‘Water’s toxic, wish you were here’

One man’s whimsical tour of some of the world’s most polluted places — including in Alberta

Water’s toxic, wish you were here

Sergei Supinsky/AFP/Getty Images

Water’s toxic, wish you were here
Sergei Supinsky/AFP/Getty Images

It was in India, in 2003, that the idea came to Andrew Blackwell. He was invited to visit Kanpur, an industrial city of three million that finds no place in any popular guidebook. But it had received—from its own government—the title of India’s Most Polluted City, a designation that required, as Blackwell notes in an interview, overcoming “some fierce competition.” What he found there was an environmental movement “that feels more like a civil rights struggle, where activists focused on their kids’ everyday experiences and economic future, rather than the moral stance for pristine nature we take in the West.” And Blackwell realized too, as he watched Hindu pilgrims immersing themselves in the Ganges river in that city and “collecting holy, chromium-laced water, all without another tourist in sight,” that the world must be littered with “unvisited but fascinating places.”

Nine years later, the 40-year-old American journalist has been to more than a few of those places, and describes his experiences in Visit Sunny Chernobyl. His seven destinations range from that Ukrainian city, which a 1986 nuclear catastrophe rendered the iconic site of human environmental overreach, to the computer-recycling hot spot of Guiyu, China, where he tried (and failed) to keep up with a cigarette-smoking, eight-year-old motherboard stripper. Most uncomfortably for Canadians, who will wince at seeing a hunk of Alberta included in what one reviewer of Sunny Chernobyl casually summed up as seven global “toxic spots,” Blackwell also went to Fort McMurray. (The other sites are Delhi, India; Port Arthur, Texas; the Great Pacific Garbage Patch; and Amazonia.)
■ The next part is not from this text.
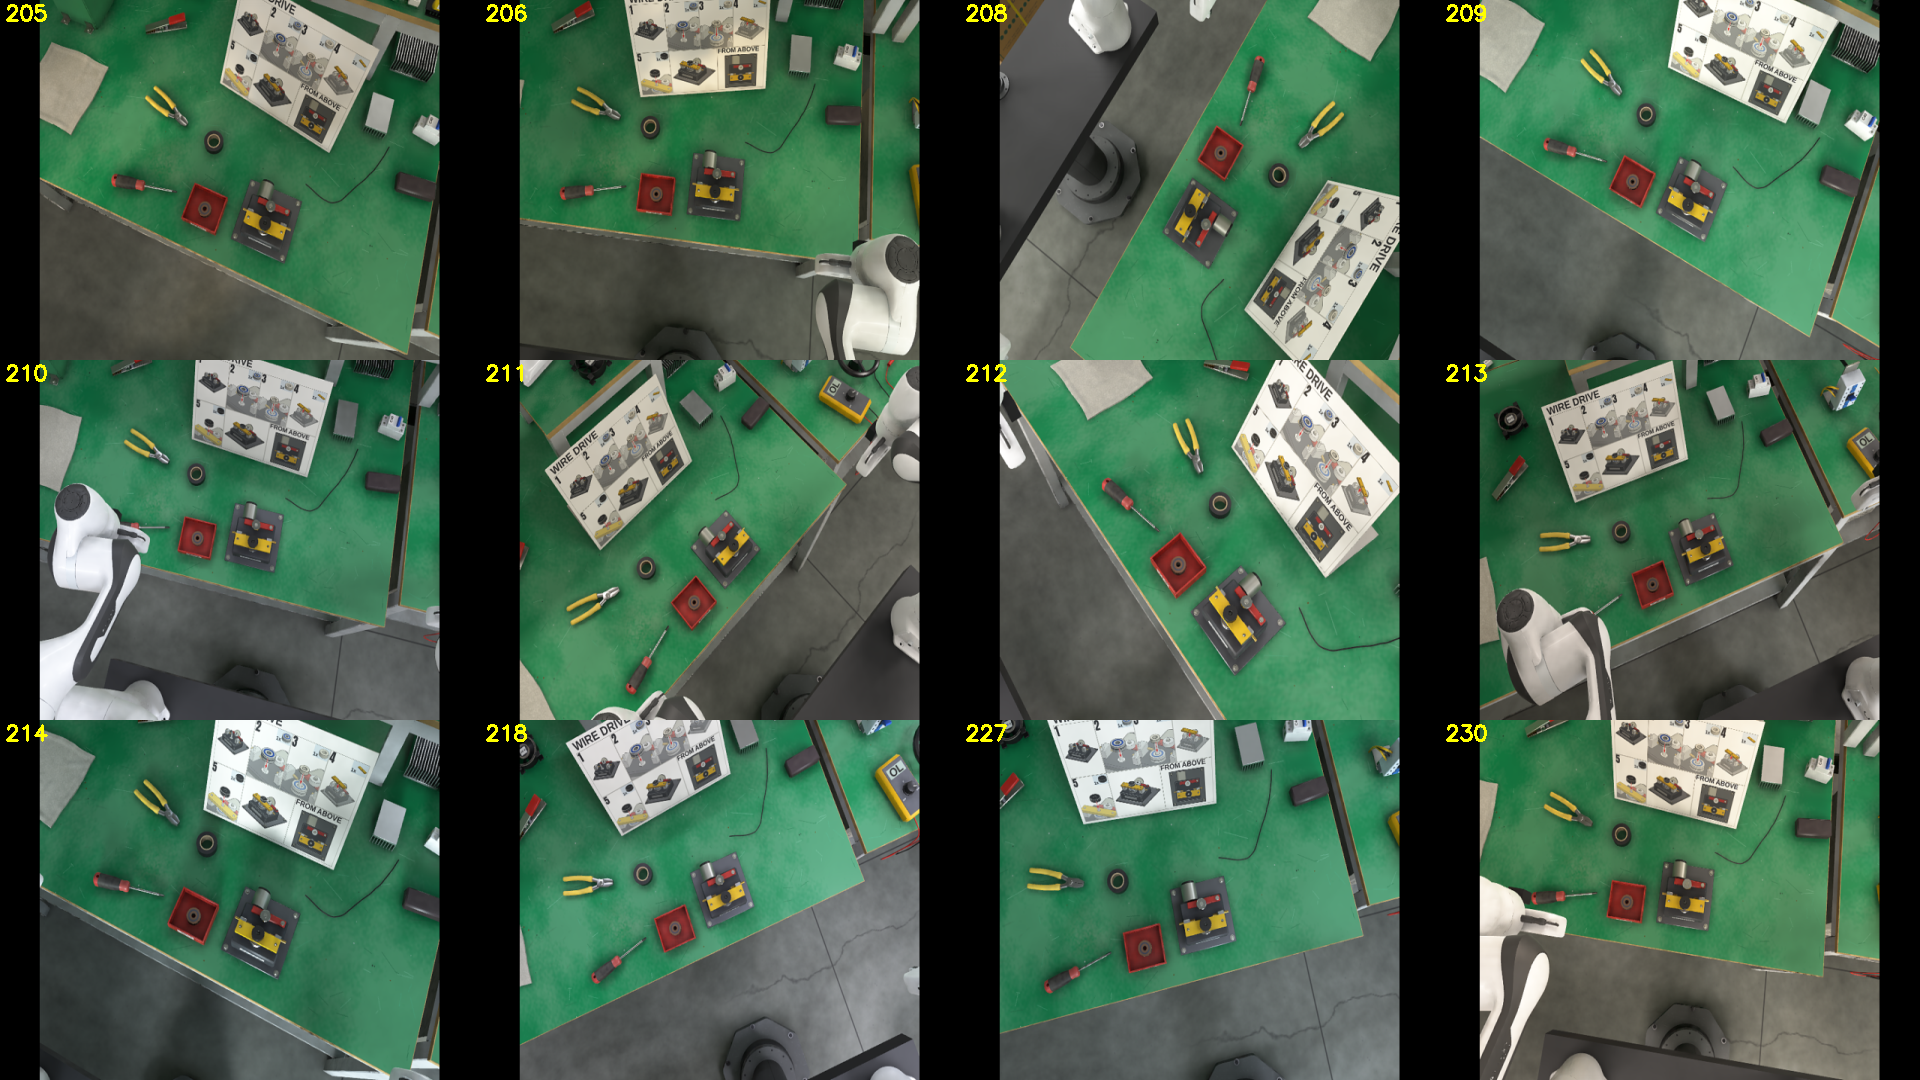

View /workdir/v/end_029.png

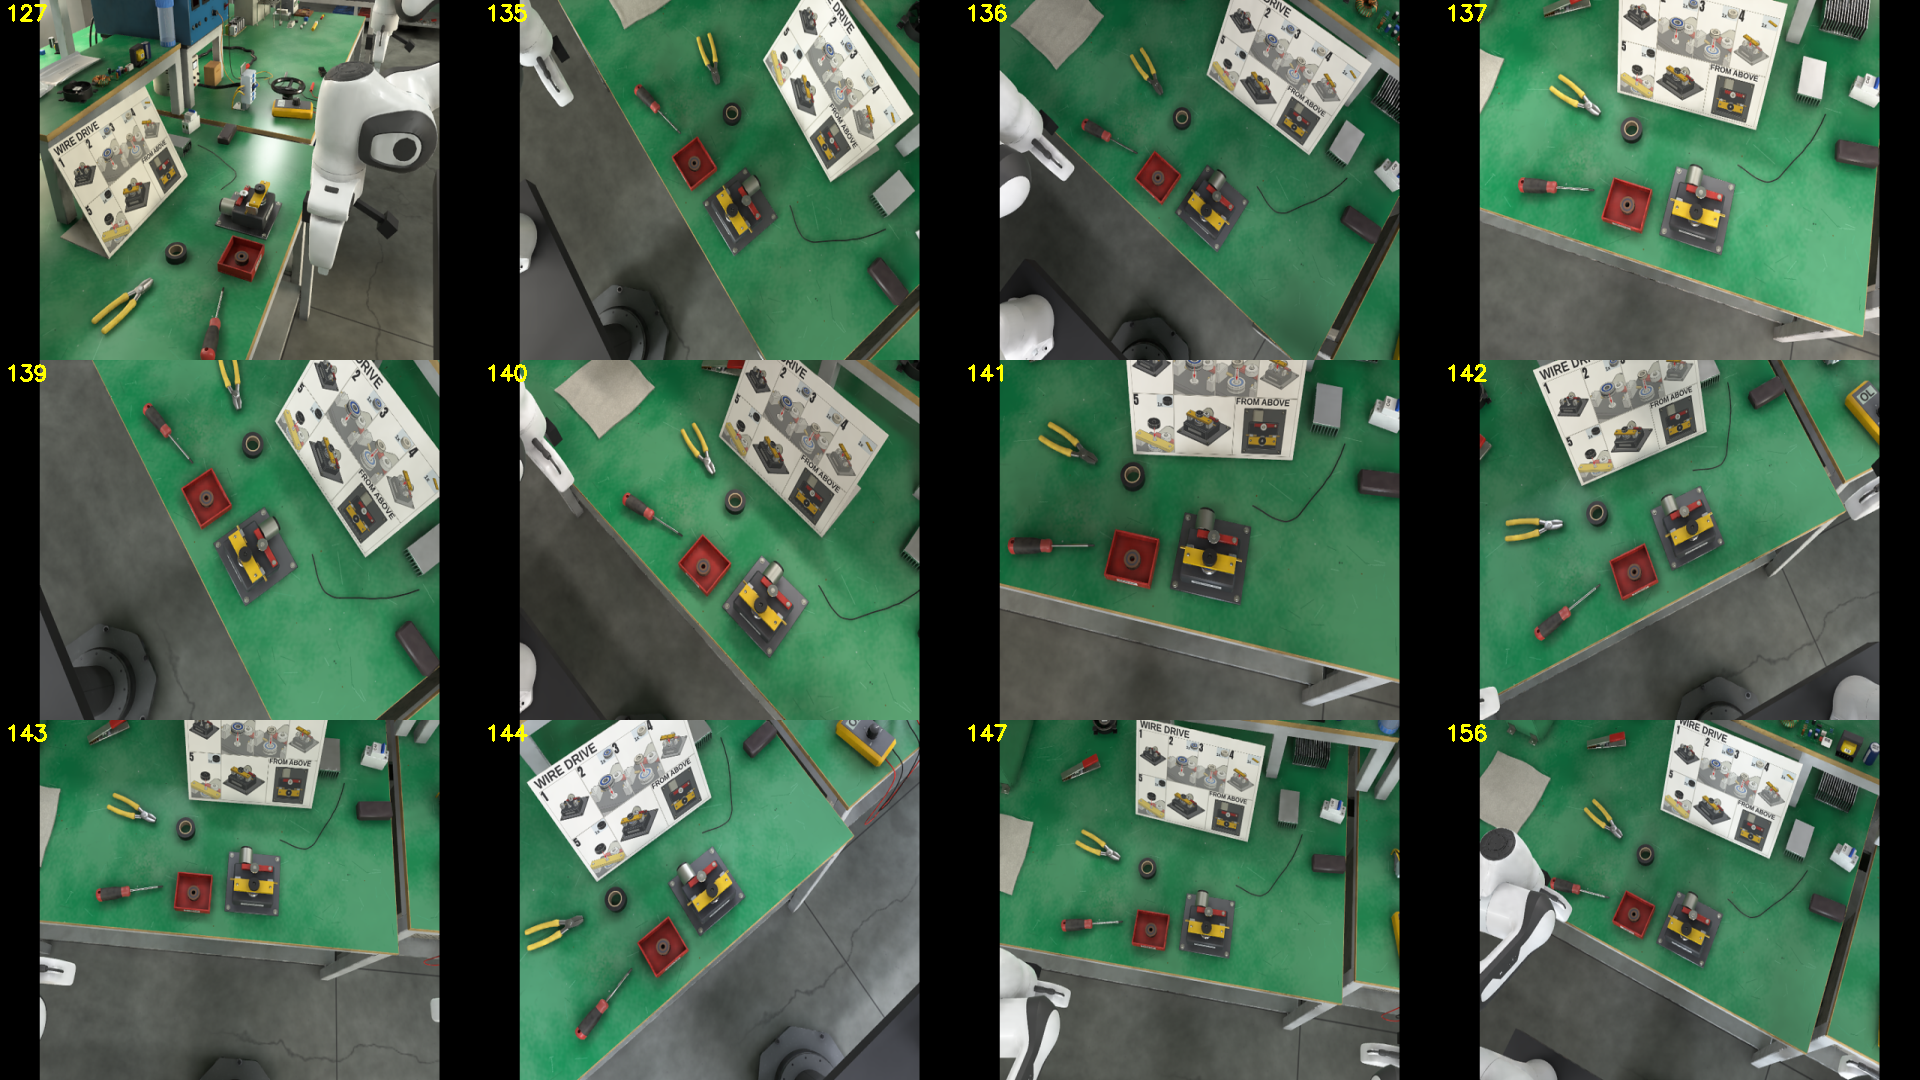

Blackwell has lived in the U.S. since he was two, but he was born in Calgary, the son of a Canadian mother and an American father. He headed to Alberta partly as a homecoming, and partly, he adds amiably, because “Americans don’t expect this kind of environmental destruction in Canada.” But mostly he went because he can’t think of a better locus for what he calls the “paradox” of our lives, the one shared by everyone who both benefits from industrial civilization and cares about the environment. If there wasn’t a collective worldwide lust for what Syncrude and Suncor provide, Fort McMurray wouldn’t have carbon emissions twice the size of Los Angeles’s, a city 100 times larger.

Blackwell is sympathetic to how acutely that paradox vibrates in the Canadian psyche. The “CO2-belching petroleum giant” to the north is also a place where 1,600 dead ducks became a national scandal demanding the prime minister’s attention: Canada seems torn between “pioneering the era of dirty oil and leading the fight to stop it.”

Not that awareness of his own stake in fossil-fuel-fired abundance stopped Blackwell, in a book peppered with wry asides, from having a great deal of outraged fun with the oil industry and its friendly provincial government. Indeed, since he found it as easy as shooting ducks trapped in a tailings pond, he could hardly help himself. The provincially operated Oil Sands Discovery Centre, Blackwell writes, “represents some of the best industrial propaganda in the world,” adding, “which I mean as a compliment: you try writing the brochure for Mordor.”

His sympathy for the locals is far more overt elsewhere. Fort McMurray, for the most part, provides high-paying jobs, which are noticeable by their absence at the other end of the proposed oil pipeline from Alberta. Downtown Port Arthur, riddled with deserted buildings, is home to an industry that doesn’t sustain it and to community activists who can’t decide if the smell of its sulphurous air means money or death. Most, as troubled by poverty as by health outcomes, would settle for both.

It was the stories of such people, as much as the weird, off-kilter beauty he sometimes found—the peaceful, depopulated countryside around Chernobyl sounds lovely—that power Blackwell’s book. Environmentalism will fail, he says, if human needs are ignored and it focuses solely on an idealized beauty. “The world is already past that point. We have to learn to see civilization as part of the natural world.”